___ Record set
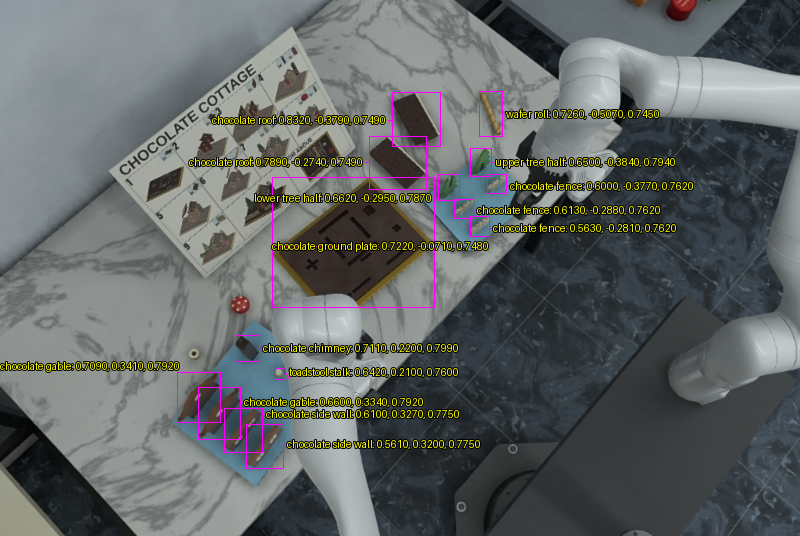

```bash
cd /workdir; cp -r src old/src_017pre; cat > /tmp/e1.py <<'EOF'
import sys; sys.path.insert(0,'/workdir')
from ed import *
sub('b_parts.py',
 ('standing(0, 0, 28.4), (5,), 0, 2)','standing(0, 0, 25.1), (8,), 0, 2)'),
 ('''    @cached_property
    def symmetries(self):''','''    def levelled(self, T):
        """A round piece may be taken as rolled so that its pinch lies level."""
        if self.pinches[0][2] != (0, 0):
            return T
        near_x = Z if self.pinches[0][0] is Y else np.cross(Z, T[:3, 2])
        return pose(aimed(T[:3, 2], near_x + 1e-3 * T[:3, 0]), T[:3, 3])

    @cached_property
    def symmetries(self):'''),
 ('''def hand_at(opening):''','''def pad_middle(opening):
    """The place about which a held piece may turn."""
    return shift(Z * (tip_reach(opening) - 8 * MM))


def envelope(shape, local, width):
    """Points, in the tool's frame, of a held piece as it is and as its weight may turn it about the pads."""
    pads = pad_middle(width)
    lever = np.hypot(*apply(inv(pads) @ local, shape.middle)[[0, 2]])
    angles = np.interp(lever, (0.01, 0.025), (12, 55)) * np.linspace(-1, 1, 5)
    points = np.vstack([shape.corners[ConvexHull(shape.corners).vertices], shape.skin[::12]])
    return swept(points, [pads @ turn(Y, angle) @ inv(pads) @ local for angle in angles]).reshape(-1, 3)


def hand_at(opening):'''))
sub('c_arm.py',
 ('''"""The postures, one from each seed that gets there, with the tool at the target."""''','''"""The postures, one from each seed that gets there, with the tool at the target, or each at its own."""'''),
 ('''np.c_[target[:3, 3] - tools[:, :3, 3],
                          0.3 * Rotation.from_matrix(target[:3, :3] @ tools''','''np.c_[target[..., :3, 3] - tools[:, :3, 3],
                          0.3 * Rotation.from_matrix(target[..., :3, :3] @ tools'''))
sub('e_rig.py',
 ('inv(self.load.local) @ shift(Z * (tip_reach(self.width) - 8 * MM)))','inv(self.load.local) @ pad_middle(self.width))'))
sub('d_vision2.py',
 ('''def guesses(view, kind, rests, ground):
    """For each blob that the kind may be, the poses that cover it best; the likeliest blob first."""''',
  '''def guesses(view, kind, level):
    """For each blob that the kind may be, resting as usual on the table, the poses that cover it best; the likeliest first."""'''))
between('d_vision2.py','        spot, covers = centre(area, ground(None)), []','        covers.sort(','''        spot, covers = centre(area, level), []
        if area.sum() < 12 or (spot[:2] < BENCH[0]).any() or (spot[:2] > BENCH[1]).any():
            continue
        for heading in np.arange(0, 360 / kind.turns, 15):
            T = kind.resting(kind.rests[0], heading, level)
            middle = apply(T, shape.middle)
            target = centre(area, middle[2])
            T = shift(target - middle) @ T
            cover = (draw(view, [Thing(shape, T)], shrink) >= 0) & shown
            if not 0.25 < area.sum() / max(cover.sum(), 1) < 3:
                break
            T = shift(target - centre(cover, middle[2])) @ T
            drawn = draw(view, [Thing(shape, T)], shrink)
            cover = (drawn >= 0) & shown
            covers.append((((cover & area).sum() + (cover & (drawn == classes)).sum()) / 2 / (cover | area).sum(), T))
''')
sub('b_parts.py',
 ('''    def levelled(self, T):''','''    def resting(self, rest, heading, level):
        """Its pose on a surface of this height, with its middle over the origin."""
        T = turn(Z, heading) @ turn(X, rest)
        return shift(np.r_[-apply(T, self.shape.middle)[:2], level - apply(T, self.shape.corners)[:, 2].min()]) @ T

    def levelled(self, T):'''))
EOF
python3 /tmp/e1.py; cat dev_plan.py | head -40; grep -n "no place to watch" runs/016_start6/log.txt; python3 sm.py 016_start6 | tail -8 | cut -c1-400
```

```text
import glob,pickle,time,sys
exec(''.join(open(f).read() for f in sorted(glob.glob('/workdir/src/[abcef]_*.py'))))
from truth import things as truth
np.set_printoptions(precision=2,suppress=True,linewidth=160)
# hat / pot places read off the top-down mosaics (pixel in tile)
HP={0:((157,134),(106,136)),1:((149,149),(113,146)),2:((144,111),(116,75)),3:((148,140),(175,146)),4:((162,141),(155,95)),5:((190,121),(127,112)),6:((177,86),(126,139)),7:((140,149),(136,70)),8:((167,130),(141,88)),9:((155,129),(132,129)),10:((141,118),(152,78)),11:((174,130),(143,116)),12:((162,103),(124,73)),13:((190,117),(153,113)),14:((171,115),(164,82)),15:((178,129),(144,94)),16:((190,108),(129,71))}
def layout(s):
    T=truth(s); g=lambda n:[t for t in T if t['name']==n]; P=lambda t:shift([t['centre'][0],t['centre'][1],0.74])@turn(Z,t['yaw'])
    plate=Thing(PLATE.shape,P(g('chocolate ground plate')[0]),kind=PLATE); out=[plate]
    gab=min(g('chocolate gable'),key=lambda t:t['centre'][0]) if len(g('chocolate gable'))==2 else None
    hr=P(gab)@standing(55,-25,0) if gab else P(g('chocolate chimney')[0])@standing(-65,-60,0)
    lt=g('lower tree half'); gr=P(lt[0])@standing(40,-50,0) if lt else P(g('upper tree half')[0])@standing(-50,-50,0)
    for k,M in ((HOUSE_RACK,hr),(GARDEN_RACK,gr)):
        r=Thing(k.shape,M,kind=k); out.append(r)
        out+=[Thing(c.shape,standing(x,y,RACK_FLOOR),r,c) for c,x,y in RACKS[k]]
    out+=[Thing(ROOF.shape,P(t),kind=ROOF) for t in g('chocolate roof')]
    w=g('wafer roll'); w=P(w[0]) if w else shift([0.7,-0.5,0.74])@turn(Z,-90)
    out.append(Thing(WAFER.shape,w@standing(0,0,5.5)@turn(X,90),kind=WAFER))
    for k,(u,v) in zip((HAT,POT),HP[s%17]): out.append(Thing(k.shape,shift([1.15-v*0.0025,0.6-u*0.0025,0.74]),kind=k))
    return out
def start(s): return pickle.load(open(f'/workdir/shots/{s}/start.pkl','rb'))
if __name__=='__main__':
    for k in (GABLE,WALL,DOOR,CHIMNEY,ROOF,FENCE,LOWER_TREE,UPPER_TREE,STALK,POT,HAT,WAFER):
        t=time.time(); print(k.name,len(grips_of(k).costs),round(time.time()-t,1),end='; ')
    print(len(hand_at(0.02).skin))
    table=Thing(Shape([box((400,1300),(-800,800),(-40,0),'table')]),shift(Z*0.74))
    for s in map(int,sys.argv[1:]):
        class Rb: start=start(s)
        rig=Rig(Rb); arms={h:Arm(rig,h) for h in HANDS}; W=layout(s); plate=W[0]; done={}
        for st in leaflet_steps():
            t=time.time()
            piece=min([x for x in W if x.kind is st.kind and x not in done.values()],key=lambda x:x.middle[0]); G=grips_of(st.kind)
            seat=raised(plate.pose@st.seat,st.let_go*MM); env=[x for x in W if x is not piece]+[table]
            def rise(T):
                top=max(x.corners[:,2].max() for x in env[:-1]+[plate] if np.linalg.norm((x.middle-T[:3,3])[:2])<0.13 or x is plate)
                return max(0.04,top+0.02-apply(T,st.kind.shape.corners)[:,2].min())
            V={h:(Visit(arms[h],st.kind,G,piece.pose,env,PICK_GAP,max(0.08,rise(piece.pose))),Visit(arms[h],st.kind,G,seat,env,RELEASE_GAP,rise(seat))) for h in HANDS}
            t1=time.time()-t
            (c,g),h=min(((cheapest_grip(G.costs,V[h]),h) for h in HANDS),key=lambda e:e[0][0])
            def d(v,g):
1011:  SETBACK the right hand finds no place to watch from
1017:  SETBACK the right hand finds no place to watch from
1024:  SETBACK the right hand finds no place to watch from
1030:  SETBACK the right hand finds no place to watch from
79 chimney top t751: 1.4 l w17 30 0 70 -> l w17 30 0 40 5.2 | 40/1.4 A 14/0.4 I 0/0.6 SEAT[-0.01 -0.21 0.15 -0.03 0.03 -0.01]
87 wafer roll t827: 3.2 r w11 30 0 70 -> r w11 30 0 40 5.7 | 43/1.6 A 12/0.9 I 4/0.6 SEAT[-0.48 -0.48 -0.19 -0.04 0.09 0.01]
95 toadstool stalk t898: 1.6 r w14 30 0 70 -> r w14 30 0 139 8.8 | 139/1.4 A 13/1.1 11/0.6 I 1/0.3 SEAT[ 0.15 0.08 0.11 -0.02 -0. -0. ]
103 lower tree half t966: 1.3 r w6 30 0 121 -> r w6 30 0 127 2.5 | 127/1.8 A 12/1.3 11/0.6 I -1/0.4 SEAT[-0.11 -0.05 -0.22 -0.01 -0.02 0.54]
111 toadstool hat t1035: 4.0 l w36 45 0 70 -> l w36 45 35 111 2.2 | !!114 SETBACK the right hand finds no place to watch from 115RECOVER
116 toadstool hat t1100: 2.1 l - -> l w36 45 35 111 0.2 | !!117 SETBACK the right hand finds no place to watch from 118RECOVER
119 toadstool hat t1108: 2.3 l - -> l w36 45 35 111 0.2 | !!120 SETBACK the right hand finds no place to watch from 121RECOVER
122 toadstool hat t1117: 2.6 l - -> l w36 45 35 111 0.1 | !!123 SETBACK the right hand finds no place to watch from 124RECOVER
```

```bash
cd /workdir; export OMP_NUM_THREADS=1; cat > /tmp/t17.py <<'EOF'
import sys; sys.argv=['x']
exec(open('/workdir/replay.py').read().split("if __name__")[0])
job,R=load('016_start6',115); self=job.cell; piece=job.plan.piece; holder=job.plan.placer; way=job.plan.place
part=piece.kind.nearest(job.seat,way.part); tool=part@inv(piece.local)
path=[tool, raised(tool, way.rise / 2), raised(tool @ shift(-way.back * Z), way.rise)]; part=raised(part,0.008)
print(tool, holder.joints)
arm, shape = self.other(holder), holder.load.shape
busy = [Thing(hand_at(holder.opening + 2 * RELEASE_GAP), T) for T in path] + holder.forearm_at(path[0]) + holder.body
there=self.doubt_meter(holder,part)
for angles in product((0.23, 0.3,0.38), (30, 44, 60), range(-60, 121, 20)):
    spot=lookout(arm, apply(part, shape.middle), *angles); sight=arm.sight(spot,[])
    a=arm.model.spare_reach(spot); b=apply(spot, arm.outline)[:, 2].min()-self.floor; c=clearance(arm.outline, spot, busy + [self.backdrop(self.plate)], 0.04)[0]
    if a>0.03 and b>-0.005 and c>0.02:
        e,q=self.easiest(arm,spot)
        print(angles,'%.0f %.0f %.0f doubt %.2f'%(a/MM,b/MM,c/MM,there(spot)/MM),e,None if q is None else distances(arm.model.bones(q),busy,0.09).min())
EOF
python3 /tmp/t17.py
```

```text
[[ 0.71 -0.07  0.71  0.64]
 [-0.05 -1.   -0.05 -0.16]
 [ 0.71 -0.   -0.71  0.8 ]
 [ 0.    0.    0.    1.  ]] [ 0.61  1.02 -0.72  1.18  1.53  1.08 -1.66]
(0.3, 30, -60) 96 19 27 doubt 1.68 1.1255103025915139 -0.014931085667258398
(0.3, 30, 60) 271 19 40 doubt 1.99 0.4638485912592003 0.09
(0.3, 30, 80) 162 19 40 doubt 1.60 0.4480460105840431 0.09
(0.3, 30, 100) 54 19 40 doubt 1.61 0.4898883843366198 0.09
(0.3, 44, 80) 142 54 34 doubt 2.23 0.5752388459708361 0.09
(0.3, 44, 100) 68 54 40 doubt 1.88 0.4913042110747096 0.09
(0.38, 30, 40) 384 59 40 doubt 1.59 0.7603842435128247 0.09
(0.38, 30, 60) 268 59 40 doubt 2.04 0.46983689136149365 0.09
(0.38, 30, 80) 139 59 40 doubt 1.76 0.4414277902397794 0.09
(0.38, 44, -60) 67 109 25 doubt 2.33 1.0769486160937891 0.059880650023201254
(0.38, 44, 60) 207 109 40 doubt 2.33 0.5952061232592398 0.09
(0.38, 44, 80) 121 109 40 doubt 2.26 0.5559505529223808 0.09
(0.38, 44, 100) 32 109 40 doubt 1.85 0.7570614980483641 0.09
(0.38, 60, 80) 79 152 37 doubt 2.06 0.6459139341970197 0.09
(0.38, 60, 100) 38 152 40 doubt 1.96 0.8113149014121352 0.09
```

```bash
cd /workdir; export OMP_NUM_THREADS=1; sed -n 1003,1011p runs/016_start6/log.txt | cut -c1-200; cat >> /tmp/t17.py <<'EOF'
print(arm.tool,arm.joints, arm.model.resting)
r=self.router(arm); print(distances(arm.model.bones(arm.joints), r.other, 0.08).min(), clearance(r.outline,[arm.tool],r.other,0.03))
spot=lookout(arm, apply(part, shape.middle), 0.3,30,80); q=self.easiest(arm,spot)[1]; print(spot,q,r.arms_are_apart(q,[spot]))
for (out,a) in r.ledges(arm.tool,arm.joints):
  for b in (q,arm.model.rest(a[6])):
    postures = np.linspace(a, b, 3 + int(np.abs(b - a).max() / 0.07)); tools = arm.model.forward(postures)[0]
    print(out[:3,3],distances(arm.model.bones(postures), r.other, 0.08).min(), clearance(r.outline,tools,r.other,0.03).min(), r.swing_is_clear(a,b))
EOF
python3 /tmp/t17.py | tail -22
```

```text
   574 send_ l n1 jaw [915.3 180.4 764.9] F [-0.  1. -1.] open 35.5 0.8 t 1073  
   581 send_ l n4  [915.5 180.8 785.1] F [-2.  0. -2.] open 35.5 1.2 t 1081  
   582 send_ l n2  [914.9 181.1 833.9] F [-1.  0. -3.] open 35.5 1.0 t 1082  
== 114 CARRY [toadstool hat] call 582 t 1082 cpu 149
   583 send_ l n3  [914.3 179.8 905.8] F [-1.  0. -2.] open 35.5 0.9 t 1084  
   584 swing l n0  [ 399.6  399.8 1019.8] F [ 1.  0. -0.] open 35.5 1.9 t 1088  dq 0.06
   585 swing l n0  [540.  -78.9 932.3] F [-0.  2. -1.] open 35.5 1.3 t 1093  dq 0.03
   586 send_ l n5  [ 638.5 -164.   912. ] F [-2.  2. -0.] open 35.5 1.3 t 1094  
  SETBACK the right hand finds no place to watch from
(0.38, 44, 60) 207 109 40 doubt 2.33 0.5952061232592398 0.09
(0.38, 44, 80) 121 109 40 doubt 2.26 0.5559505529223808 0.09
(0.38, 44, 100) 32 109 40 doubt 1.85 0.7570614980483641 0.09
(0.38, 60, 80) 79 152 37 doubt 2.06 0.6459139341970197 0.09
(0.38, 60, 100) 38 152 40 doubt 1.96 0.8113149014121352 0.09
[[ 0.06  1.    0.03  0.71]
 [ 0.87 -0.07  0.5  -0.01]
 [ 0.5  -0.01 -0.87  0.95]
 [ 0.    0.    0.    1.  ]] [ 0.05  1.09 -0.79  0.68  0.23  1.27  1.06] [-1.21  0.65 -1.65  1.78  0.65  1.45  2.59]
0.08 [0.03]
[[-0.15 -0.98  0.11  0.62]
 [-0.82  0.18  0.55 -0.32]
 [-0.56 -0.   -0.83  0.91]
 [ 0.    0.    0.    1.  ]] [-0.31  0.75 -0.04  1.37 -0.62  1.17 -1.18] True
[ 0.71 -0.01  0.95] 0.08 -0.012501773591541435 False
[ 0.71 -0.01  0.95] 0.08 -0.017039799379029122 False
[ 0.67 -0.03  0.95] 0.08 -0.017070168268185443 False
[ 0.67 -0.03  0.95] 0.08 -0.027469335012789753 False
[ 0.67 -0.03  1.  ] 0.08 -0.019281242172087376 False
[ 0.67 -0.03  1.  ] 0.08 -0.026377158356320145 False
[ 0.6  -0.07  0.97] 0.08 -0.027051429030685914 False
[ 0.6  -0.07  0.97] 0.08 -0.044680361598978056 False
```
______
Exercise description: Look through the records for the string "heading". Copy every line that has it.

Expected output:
        for heading in np.arange(0, 360 / kind.turns, 15):
            T = kind.resting(kind.rests[0], heading, level)
 ('''    def levelled(self, T):''','''    def resting(self, rest, heading, level):
        T = turn(Z, heading) @ turn(X, rest)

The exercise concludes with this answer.